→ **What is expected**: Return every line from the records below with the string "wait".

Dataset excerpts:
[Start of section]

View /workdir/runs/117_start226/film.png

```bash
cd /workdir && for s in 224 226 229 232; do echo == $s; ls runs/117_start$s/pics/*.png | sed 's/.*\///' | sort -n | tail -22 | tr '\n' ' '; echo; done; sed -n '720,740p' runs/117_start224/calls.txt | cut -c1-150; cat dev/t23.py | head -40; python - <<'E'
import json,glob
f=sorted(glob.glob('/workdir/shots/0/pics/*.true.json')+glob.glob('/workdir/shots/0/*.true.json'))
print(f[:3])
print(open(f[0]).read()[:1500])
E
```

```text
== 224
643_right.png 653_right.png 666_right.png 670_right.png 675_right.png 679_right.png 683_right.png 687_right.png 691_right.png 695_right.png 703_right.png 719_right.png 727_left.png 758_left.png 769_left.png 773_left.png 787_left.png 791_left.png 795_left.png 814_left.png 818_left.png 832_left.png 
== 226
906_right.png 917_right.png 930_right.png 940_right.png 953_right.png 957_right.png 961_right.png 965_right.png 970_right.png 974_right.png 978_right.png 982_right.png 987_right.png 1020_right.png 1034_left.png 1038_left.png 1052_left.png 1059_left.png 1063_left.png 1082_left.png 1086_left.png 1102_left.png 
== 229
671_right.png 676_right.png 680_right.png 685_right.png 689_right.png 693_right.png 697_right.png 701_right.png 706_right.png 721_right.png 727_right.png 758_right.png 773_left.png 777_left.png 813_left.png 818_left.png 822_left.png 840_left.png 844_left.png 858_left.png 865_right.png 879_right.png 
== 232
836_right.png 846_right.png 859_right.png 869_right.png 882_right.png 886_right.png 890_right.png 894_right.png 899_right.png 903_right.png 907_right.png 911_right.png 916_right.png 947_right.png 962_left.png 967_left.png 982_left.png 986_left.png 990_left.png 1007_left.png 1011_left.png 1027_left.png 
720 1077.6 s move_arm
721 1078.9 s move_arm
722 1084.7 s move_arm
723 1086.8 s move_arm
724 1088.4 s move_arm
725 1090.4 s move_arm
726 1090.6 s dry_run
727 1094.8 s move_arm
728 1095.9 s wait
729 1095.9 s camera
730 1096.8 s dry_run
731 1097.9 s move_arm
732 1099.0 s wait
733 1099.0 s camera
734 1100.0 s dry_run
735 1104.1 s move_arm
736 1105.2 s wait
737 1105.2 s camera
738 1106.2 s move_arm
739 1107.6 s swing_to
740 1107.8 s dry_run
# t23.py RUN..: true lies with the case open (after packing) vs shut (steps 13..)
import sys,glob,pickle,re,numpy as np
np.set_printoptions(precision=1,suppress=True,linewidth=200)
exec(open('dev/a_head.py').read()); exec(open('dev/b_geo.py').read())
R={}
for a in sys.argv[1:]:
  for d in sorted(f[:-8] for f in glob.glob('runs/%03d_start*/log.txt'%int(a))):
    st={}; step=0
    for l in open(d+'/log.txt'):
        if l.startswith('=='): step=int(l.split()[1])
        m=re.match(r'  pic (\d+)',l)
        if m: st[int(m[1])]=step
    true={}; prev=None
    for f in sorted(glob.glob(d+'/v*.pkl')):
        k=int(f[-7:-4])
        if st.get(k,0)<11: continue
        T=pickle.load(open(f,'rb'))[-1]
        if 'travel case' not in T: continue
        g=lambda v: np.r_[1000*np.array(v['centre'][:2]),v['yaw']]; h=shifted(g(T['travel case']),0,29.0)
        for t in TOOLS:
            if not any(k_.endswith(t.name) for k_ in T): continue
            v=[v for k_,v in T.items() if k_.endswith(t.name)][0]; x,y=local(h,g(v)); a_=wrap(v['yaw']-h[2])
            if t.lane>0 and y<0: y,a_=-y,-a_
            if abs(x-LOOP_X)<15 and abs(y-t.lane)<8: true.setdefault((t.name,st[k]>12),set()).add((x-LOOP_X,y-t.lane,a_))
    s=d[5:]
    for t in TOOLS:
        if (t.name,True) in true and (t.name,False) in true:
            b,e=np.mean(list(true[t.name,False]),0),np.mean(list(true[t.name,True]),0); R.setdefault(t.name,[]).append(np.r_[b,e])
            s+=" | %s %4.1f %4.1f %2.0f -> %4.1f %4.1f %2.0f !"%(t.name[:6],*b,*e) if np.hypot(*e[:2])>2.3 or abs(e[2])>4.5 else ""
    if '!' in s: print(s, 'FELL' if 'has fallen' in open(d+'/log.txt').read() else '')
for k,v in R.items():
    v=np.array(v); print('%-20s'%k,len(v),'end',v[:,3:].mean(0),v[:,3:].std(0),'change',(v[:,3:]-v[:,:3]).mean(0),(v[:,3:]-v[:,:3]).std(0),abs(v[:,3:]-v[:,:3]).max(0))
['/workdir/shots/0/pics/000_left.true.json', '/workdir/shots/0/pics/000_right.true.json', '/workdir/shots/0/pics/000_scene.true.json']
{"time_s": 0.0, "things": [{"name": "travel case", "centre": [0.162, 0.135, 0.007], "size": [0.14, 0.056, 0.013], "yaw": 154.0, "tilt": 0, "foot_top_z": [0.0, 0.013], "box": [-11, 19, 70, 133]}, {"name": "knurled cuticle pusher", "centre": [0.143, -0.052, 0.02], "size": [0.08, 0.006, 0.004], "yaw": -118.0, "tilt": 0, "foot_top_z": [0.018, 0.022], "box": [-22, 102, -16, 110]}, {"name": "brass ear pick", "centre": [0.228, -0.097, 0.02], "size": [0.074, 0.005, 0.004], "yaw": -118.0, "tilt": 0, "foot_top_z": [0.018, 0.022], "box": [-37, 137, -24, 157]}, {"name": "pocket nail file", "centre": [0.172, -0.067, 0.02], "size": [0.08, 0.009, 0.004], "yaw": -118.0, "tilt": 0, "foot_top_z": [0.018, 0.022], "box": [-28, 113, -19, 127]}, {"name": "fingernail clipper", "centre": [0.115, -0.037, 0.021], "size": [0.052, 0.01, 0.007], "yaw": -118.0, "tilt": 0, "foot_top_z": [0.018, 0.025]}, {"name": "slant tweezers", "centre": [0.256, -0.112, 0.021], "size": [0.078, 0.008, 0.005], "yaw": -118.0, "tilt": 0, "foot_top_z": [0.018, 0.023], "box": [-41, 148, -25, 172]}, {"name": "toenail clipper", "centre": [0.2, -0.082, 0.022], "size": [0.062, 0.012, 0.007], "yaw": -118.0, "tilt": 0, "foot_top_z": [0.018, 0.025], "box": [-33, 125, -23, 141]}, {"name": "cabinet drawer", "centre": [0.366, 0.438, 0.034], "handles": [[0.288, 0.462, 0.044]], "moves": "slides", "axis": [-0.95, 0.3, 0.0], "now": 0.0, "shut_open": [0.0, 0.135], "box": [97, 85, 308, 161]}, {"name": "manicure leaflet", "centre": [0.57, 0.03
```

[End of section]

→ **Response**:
728 1095.9 s wait
732 1099.0 s wait
736 1105.2 s wait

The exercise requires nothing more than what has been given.